Did you ever wonder why bacteria are able to develop resistance against antibiotics like penicillin in a few decades, but seem to be powerless against more natural cures like honey and tea tree oil? Honey has been used as a topical antibiotic since the time of ancient Egypt, yet it seems to be just as effective now. Tea tree oil has been used for 1000 years by aboriginal Australians. Now it is being studied as a therapy for multi drug resistant Staph infections. Every year tea tree leaves fall to the ground for as long as tea trees have existed. Remember, we discovered their anti-bacterial properties 1000 years ago. Tea trees have been around far longer. And in all that time, bacteria never built up resistance. Vancomycin, the antibiotic of last resort was first isolated about 60 years ago, yet bacteria are already building up resistance.

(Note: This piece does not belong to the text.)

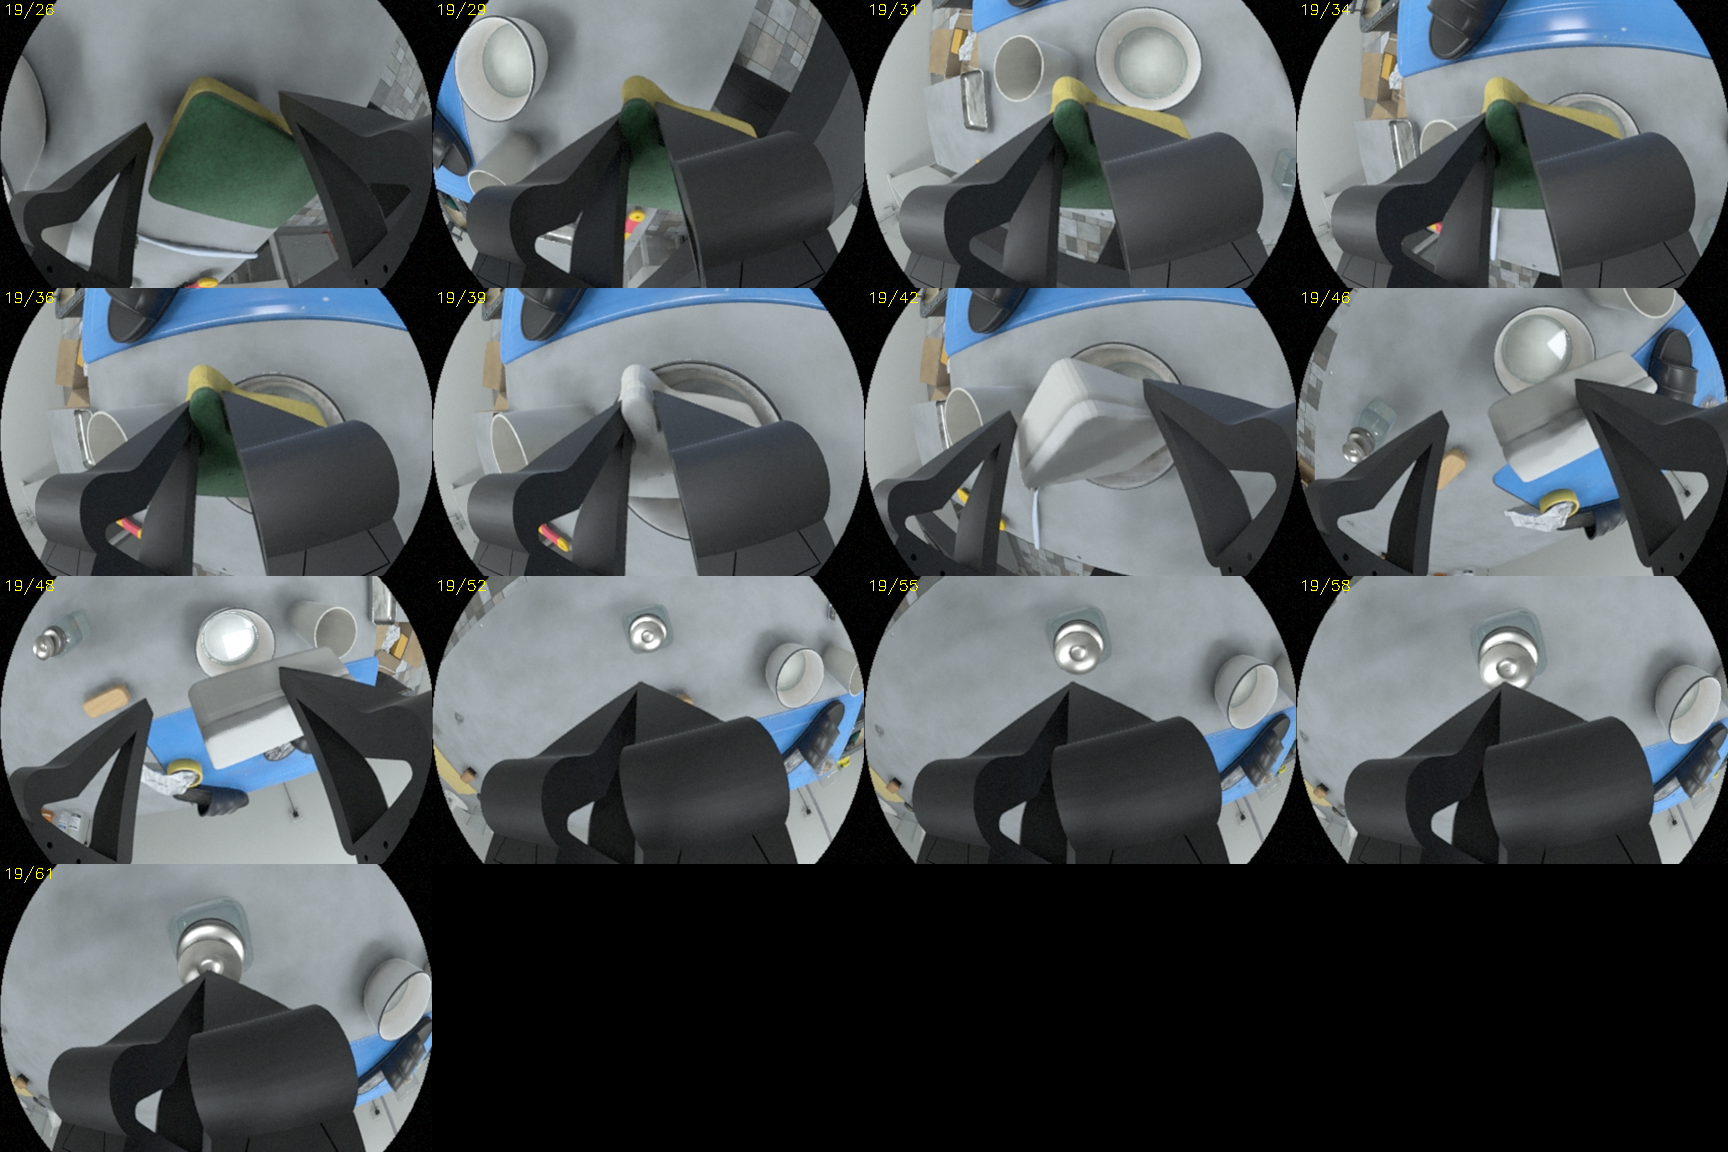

This raises several questions. Why should modern antibiotics become useless in a matter of decades? The answer is rooted in the fact that most antibiotics are derived from fungi. Bacteria and fungi have been scrapping back and forth for about a billion years. A billion years is plenty of time for fungi to develop all sorts of toxins. Bacteria, for their part, have evolved all sorts of strategies to combat those toxins. Many defenses are coded into their DNA. Once exposed to a new antibiotic, it is a simple thing for the bacteria to adapt.
Essential oils are a much different beast. Flowering plants which produce essential oils have only been around for about 75 million years. Despite their dominance today, they are newcomers on the evolutionary time scale. Bacteria have had less than 10 million years to fight with many oil bearing plants we have today.
Why are such effective products not more widely used then? There are several reasons. The first is money. There is no incentive for pharmaceutical companies to run the expensive clinical trials needed to get essential oils approved by the FDA. There is nothing to patent, no way to make back the investment in R&D. It is a paradox that everybody knows lavender is a good antibiotic and anti-inflammatory, but no governing body is willing to approve it for these purposes. Centuries of use do not take the place of placebo controlled, double-blind clinical trials in the eyes of the FDA.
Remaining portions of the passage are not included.